The Revisit: Friday Saturday Sunday

After 35 years, this Rittenhouse restaurant is still worth it.

 

It would be nice to have full-size glasses for some of these wines — ask for a brandy snifter if the dinky stemware gets you down — but then you’ve got to cut some slack for a place that traces its origin back to the day three friends put $6,000 in a hat. Besides, there’s something comforting about stepping into a place that doesn’t seem to have suffered a decorative update since Stephen Starr was in short pants.

Friday Saturday Sunday does show its age in its service and menu, and in the worn carpeting and chalkboard specials written in Day-Glo hues. That’s not a bad thing. The easygoing waiters are eager to please — Would we like to move away from a group of high-energy ladies at the next table? No, but it’s nice to be offered the chance! — but not so eager as to interrupt table talk, least of all to wax poetic about the kitchen’s environmental credo or how the chef’s commitment to “nose-to-tail” cooking might just save Christendom.
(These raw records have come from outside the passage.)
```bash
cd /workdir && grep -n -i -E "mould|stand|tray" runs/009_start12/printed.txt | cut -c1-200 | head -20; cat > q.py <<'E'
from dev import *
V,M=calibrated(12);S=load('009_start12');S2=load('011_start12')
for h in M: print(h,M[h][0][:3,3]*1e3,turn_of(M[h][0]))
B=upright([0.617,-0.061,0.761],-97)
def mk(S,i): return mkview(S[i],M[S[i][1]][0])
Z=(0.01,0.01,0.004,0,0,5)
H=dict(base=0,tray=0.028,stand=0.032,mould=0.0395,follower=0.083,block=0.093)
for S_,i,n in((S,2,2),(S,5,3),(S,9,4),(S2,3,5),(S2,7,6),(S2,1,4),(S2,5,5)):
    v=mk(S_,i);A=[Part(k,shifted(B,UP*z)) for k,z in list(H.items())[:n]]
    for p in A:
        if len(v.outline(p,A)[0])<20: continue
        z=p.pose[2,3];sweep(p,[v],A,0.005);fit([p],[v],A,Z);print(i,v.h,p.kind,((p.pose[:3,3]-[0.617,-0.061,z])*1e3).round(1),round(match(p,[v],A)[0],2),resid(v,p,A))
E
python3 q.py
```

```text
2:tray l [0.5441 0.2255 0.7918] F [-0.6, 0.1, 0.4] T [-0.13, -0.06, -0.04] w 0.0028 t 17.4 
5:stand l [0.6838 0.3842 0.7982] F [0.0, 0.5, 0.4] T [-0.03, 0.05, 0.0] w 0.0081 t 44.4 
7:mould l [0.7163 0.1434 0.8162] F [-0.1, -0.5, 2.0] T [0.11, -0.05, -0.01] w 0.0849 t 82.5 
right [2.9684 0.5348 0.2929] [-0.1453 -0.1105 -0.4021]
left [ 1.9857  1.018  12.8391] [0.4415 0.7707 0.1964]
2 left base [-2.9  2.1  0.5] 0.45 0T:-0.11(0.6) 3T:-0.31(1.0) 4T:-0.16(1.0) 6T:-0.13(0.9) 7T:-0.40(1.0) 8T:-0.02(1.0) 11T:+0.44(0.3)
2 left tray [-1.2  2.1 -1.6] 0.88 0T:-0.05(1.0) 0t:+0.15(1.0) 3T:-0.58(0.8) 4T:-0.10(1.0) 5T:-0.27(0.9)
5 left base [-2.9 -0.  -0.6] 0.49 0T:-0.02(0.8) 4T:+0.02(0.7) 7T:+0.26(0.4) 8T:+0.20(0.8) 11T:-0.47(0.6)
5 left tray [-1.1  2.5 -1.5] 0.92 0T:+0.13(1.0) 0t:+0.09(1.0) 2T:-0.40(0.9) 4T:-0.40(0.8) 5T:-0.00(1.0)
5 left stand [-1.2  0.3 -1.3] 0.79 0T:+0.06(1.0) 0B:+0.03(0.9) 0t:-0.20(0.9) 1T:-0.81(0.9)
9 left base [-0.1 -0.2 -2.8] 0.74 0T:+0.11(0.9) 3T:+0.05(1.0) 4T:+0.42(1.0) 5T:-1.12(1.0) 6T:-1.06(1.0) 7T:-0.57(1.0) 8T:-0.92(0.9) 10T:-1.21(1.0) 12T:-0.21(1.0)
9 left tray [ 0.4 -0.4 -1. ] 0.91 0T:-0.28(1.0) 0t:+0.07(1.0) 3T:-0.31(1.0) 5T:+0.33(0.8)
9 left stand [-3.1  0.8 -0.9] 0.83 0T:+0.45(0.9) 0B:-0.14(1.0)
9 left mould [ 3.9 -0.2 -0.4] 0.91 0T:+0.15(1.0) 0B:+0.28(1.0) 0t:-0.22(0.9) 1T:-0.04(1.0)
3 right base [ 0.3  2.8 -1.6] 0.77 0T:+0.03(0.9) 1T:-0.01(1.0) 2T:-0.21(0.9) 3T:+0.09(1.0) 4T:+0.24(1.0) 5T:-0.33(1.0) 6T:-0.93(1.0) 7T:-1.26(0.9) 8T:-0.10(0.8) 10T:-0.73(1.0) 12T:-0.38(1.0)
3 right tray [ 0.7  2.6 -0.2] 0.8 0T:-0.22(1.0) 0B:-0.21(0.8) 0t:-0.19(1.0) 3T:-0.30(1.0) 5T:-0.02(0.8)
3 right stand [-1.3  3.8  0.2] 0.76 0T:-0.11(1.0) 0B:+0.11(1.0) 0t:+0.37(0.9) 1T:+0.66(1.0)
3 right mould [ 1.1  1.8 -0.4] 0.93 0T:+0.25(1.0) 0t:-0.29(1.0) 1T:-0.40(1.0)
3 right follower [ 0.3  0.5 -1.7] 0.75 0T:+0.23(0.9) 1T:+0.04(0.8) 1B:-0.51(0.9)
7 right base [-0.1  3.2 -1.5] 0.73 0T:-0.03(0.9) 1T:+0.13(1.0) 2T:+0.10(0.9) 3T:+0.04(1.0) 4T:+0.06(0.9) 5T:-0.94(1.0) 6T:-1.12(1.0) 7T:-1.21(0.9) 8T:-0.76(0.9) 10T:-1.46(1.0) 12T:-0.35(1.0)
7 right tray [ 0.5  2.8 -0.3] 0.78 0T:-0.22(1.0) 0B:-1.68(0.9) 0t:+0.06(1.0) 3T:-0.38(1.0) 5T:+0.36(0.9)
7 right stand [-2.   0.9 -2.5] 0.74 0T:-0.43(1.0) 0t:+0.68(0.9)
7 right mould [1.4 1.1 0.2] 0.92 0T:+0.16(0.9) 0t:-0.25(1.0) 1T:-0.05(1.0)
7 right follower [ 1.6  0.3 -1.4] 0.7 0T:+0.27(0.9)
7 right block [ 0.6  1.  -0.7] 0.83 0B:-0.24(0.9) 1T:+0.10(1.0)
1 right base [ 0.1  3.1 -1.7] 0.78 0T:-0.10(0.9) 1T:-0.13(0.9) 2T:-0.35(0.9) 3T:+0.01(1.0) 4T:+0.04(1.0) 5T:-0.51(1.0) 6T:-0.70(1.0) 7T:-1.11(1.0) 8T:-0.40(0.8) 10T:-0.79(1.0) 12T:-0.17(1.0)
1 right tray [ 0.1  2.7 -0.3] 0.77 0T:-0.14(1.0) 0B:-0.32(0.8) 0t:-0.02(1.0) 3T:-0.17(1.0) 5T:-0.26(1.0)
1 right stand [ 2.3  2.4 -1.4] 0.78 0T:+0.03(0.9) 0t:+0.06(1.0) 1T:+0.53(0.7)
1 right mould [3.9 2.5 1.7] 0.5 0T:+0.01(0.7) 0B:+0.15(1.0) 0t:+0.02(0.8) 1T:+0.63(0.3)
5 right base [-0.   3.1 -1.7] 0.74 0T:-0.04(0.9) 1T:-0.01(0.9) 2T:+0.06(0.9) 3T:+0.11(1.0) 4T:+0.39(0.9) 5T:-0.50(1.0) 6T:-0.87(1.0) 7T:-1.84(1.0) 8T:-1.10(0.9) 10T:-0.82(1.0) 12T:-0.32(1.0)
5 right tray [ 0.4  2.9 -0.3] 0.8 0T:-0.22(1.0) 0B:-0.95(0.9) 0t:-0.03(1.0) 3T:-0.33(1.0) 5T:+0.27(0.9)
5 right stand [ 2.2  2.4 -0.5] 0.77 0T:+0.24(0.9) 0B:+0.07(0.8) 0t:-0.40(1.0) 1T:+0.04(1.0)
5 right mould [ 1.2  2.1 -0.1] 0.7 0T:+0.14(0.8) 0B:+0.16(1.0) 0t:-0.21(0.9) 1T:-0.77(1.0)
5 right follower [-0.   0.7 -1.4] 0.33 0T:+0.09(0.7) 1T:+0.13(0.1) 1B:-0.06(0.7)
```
The kitchen is three steps behind those trends anyway. Running from Caesar salad and a pork chop with whipped potatoes to seared ahi tuna and crabcakes with jicama slaw, the menu puts one in mind of a country club that just caught wind of the 1980s. The perfunctory identical piles of sautéed zucchini that graced our two entrées reinforced that impression, but the rest of the food had more soul. The longstanding cream of mushroom soup was as classic as something out of a Junior League cookbook: heavy cream, white mushrooms and cognac — and there’s a reason I list the heavy cream first. It wasn’t nearly as woodsy and fungal as the mushroom soup at White Dog Cafe in Wayne, which by luck we’d had earlier in the day, but then it wasn’t really trying to be.

The crabcake was solid, as was a well-seasoned steak au poivre. I would gladly go back for the whole Cornish hen, relieved of all its most difficult bones and packed with a stuffing of sausage, pears, walnuts and tarragon. Why do I only eat stuffing on Thanksgiving? Because most restaurants left it behind three or 13 trends ago, probably. I’m glad this one hasn’t.

And glad that I finally made it to Friday Saturday Sunday. There are more creative menus to be found, for sure, and less expensive ones, too. But the wine program more than makes up for the latter point, and besides, there’s something to be said for a place that makes a couple of bag-eyed parents feel a little like lovebirds again. Can powdered olive oil do that?